Беседы на рубеже тысячелетий - страница 2
Начнем с того, что в России была очень скудная философская антропология. Она была задана простым сочетанием философии ренессансного гуманизма, европейского Просвещения и позитивизма XIX века. Этот узкий срез общемировой философии удивительно удачно внедрился в русские головы, когда в него вносились добавки метафизики или мистики, они никак не меняли основ. Это наш фундамент. Явления русской культуры, которые на него не ложились, просто под него подверстывались. Например, Пушкин по причине избытка свободы не вписывался в основы, его подверстали под создателя «энциклопедии русской жизни», под описателя «лишнего человека». Одновременно парадоксальным образом формировался гуманистическо-просветительский взгляд на совершенного человека вроде Татьяны Лариной. Потом эта Татьяна Ларина постепенно перерастала в революционера-демократа – в Рахметова, из идеала русской женщины – в идеал русского будущего. Эти представления были просто железобетонными, казалось, они навеки.

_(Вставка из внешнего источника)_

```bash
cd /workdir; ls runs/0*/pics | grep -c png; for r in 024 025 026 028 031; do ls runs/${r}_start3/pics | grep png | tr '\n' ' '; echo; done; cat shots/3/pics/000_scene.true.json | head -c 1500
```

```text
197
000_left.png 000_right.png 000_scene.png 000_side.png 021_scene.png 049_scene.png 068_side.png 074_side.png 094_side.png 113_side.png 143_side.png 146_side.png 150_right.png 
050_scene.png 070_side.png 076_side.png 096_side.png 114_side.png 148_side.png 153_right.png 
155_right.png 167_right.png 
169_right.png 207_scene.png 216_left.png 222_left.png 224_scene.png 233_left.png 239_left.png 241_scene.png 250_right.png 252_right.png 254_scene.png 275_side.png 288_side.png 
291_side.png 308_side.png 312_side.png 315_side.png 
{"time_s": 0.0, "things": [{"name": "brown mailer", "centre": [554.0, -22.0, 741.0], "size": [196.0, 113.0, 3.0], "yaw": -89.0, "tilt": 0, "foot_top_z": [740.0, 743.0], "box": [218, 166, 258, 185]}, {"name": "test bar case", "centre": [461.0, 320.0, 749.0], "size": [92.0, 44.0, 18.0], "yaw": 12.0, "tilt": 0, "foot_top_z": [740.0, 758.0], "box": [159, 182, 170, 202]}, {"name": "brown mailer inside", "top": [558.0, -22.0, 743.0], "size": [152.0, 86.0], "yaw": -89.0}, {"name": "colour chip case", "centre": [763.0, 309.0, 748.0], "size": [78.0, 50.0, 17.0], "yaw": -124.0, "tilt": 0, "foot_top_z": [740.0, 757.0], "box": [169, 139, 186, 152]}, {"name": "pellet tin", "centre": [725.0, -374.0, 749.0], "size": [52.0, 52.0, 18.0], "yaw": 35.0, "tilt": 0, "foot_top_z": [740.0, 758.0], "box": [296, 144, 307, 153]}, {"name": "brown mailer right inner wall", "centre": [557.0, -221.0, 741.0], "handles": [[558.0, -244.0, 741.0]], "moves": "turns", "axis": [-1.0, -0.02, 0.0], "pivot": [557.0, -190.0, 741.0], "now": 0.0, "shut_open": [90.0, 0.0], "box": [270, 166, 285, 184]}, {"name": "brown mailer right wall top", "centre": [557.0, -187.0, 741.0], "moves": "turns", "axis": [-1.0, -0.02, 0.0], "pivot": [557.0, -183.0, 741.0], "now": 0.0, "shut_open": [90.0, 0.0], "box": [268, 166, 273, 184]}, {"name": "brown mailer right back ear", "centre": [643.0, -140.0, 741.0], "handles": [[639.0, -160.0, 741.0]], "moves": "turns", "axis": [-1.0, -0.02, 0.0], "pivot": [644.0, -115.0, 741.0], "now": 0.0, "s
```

Как ни странно, их не сломало даже движение конца прошлого – начала нашего века, я имею в виду весь комплекс русского модернизма, декадентства, символизма, нового религиозного сознания. Может быть, просто не хватило времени развернуться, может быть, они были настолько чужеродны широкому русскому сознанию, что не могли в него впитаться. Во всяком случае, в октябре 1917-го все это умерло, растворилось даже на узком пространстве «элитарной» культуры.
Потом начался советизм, опять-таки построенный на поисках нового человека, форм его воспитания, то есть всех идей, которые впитал Ленин, заложивший основы философии советской власти. Когда завершился самый яркий – сталинский – период этого режима, возникли предпосылки для оппозиции. Она народилась в 1950–1960-е годы и оказалась на базаровской позиции: человек здоров, обстоятельства больны, нужно только вылечить обстоятельства, и будет счастье. Была продемонстрирована удивительная слепота, казалось, после ужаса сталинизма должен был случиться такой переполох (что было, кстати, в Германии в 1940-е годы – кризис гуманизма), что неизбежно выработается новый взгляд на человека. В России этого не произошло, хотя немецкий и советский монстры похожи. У нас в широком сознании так и осталось: обстоятельства плохи – человек хорош. Этот взгляд твердо проводился «Новым миром» Твардовского, с эстрады ведущими поэтами, которые, как теперь ясно, были неким замещением рок-звезд. Опять мы попали в наше традиционное колесо.
Терпеть это безобразие в 1970-е годы было уже невозможно. Опять возникло направление протеста, основанное теми людьми, которые внутренне довольно тесно были связаны с шестидесятничеством, но они были проницательнее, талантливее и умнее. Тут я нахожу три фигуры из художественной жизни.
Шаламов, который не пожелал осмыслить весь колымский ад в русле либерализма и проанализировал человека не как жертву обстоятельств, он бросил взгляд на человеческую природу. С него началось новое литературное движение, которое смотрело на человека как на страшное явление.
Бродский, который по таланту первоначально не слишком отличался от близкого ему круга людей, но имел существенное достоинство – ум. Он прорвался через шестидесятничество в экзистенциализм, обнаружил Шестова и Кьеркегора, его охватило отчаяние, а вокруг него: маленькие потуги снова прийти к новому человеку.